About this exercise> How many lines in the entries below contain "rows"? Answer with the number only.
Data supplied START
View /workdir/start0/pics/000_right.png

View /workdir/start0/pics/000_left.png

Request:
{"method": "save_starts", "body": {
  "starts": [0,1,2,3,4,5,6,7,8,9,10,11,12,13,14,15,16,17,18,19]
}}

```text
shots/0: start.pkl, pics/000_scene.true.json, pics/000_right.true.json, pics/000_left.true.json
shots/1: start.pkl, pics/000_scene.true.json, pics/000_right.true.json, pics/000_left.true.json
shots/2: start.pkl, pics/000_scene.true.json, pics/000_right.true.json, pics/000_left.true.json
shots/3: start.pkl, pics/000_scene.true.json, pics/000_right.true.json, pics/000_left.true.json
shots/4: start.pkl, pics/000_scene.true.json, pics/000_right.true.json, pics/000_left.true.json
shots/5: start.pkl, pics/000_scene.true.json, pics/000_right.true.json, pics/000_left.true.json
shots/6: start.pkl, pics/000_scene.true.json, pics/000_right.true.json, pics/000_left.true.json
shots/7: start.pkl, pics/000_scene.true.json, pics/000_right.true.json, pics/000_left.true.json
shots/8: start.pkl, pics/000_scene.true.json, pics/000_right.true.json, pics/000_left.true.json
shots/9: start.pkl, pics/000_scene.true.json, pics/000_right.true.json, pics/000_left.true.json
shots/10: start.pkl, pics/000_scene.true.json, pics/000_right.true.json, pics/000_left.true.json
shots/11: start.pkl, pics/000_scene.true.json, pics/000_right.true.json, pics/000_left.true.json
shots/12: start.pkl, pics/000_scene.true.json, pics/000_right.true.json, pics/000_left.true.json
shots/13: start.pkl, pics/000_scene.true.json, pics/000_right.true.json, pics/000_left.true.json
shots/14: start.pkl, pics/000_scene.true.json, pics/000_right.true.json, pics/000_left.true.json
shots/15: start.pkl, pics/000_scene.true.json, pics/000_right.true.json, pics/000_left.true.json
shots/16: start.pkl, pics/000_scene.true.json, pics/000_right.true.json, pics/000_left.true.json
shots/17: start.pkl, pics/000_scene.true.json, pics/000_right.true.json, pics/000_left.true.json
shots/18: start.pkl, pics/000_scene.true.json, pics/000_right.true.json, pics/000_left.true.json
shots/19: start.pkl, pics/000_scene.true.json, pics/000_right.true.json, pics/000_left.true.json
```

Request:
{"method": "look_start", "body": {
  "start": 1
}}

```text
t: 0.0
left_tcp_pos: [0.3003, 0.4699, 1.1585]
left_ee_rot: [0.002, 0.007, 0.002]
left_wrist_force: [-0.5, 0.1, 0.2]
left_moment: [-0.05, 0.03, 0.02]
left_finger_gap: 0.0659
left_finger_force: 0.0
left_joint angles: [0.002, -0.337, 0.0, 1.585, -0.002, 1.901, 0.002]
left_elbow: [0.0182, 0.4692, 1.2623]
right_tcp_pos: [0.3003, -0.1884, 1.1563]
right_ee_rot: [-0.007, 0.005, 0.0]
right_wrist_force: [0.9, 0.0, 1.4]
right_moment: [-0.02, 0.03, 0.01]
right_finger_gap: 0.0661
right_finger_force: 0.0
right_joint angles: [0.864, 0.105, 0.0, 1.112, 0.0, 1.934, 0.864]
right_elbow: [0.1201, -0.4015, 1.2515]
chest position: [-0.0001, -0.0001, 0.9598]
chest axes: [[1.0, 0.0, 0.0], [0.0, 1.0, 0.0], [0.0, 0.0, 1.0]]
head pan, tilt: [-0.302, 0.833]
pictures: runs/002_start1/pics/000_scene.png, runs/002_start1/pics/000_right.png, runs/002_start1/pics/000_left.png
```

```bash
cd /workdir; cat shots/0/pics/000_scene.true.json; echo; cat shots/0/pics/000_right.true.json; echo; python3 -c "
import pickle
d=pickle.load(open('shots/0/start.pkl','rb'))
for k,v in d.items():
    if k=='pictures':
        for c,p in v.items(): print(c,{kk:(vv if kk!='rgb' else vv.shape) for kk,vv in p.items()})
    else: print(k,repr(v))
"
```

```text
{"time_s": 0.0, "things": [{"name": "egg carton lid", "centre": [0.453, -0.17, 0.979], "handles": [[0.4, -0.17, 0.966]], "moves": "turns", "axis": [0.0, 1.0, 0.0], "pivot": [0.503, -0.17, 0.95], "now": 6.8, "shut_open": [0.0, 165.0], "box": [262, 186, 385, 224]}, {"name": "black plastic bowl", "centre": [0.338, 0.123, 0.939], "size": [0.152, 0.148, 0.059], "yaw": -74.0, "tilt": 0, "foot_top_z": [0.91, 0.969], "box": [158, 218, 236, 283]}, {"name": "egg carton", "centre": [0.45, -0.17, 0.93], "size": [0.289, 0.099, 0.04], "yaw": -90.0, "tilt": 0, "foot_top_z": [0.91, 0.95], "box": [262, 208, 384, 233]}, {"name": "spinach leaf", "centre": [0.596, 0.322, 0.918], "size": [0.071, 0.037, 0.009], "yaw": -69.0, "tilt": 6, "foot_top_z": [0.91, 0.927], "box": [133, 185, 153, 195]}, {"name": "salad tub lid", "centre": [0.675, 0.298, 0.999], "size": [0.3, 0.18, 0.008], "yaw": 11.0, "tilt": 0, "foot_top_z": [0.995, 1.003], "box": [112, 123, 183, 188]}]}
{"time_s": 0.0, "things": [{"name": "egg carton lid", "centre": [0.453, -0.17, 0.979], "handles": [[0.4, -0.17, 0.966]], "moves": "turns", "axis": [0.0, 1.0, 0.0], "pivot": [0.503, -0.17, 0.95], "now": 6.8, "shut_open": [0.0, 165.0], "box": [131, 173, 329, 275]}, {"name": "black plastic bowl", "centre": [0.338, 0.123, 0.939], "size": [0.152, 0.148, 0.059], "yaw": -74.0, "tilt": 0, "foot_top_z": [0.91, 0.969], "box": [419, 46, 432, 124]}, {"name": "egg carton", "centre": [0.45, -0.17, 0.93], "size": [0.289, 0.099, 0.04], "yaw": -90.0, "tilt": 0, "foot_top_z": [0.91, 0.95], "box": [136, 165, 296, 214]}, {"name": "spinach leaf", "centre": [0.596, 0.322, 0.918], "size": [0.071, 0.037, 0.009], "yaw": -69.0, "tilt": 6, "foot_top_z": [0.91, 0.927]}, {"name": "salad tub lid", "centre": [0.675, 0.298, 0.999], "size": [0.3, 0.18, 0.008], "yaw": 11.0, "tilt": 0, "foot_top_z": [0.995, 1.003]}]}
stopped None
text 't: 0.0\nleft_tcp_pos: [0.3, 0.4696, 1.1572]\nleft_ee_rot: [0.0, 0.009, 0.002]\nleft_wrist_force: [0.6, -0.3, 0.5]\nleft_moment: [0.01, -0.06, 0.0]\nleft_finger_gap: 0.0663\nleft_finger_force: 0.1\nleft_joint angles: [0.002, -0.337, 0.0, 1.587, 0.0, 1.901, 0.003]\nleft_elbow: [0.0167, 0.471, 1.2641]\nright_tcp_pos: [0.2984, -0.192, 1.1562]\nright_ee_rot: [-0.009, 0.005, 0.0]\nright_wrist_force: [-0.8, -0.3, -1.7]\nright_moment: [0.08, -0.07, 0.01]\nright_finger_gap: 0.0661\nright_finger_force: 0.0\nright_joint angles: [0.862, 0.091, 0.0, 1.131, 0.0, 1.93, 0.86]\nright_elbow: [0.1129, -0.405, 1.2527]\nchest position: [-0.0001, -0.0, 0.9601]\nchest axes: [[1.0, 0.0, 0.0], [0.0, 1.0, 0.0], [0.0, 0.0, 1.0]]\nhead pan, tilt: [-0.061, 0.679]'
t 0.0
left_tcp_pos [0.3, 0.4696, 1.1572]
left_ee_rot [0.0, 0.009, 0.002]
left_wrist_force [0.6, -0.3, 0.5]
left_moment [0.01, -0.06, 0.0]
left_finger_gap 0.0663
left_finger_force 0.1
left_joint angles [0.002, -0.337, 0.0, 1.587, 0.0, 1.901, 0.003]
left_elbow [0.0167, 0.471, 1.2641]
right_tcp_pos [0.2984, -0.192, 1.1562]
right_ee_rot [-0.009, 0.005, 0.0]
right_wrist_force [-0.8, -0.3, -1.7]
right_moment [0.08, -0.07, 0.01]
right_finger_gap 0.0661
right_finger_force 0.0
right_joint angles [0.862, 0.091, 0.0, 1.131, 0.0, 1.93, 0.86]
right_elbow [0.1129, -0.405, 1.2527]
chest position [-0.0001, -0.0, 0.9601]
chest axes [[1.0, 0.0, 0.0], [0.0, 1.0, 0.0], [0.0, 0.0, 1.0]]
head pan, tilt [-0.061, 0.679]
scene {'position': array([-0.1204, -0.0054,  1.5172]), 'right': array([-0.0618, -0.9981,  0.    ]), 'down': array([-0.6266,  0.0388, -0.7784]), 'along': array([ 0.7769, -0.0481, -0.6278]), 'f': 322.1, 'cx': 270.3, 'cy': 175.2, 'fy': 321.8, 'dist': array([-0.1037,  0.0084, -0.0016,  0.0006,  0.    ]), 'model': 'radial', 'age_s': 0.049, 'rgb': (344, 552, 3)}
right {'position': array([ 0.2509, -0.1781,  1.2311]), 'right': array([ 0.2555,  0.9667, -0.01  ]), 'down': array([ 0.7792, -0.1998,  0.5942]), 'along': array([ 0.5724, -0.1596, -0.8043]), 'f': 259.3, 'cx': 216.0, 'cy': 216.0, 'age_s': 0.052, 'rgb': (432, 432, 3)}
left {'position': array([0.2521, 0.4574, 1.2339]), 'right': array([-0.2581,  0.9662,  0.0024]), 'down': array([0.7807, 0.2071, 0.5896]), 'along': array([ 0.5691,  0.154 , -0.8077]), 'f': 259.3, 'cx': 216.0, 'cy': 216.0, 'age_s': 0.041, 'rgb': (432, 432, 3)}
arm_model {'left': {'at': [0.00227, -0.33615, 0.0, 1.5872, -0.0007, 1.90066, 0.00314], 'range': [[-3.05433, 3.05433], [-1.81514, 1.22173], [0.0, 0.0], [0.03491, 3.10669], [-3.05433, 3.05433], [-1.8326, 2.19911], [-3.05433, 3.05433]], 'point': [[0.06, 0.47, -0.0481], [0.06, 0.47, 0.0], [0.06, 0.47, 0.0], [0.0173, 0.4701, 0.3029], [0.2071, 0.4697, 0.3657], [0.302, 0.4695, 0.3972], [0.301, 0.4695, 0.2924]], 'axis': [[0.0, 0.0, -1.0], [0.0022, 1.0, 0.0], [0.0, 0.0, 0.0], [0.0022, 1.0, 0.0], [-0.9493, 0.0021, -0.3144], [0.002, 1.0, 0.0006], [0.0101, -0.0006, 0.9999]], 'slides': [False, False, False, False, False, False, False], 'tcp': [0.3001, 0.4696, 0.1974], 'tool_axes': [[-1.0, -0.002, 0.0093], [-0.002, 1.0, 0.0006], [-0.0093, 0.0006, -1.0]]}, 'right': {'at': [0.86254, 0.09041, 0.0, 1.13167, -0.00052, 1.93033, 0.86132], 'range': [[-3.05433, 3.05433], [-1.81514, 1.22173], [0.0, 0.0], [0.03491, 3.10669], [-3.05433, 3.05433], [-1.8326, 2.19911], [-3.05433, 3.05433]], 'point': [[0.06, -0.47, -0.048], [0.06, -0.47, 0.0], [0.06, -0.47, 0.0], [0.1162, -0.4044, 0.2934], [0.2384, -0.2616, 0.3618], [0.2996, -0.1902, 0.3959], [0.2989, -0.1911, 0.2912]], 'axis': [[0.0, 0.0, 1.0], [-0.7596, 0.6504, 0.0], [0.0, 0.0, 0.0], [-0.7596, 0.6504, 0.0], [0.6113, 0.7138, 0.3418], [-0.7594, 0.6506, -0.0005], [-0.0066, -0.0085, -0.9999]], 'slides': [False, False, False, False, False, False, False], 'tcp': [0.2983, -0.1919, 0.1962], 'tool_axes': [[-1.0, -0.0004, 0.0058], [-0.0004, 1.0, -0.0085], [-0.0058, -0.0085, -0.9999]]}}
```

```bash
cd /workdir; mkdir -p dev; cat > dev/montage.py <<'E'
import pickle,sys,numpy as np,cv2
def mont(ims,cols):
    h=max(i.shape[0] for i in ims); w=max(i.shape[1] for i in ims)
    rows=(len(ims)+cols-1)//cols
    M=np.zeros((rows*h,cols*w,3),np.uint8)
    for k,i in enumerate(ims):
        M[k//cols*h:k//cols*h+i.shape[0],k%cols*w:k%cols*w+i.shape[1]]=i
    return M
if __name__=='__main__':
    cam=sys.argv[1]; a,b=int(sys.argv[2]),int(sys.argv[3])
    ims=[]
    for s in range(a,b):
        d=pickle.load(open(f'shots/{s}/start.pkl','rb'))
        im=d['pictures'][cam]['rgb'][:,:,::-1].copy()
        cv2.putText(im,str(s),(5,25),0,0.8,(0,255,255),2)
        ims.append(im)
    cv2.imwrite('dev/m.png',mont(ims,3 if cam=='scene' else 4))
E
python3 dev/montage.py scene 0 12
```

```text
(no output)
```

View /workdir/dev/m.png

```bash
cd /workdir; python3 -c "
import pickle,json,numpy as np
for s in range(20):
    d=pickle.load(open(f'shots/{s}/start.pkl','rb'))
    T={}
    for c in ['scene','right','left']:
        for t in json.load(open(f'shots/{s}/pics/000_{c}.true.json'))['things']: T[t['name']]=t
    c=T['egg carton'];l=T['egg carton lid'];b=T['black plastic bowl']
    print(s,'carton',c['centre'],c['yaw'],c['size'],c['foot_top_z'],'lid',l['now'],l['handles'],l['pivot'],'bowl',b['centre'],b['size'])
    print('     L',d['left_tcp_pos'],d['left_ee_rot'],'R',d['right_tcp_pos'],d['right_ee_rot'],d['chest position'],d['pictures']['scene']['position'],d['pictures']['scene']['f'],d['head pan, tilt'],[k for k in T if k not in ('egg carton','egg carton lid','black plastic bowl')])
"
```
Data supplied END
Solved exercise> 2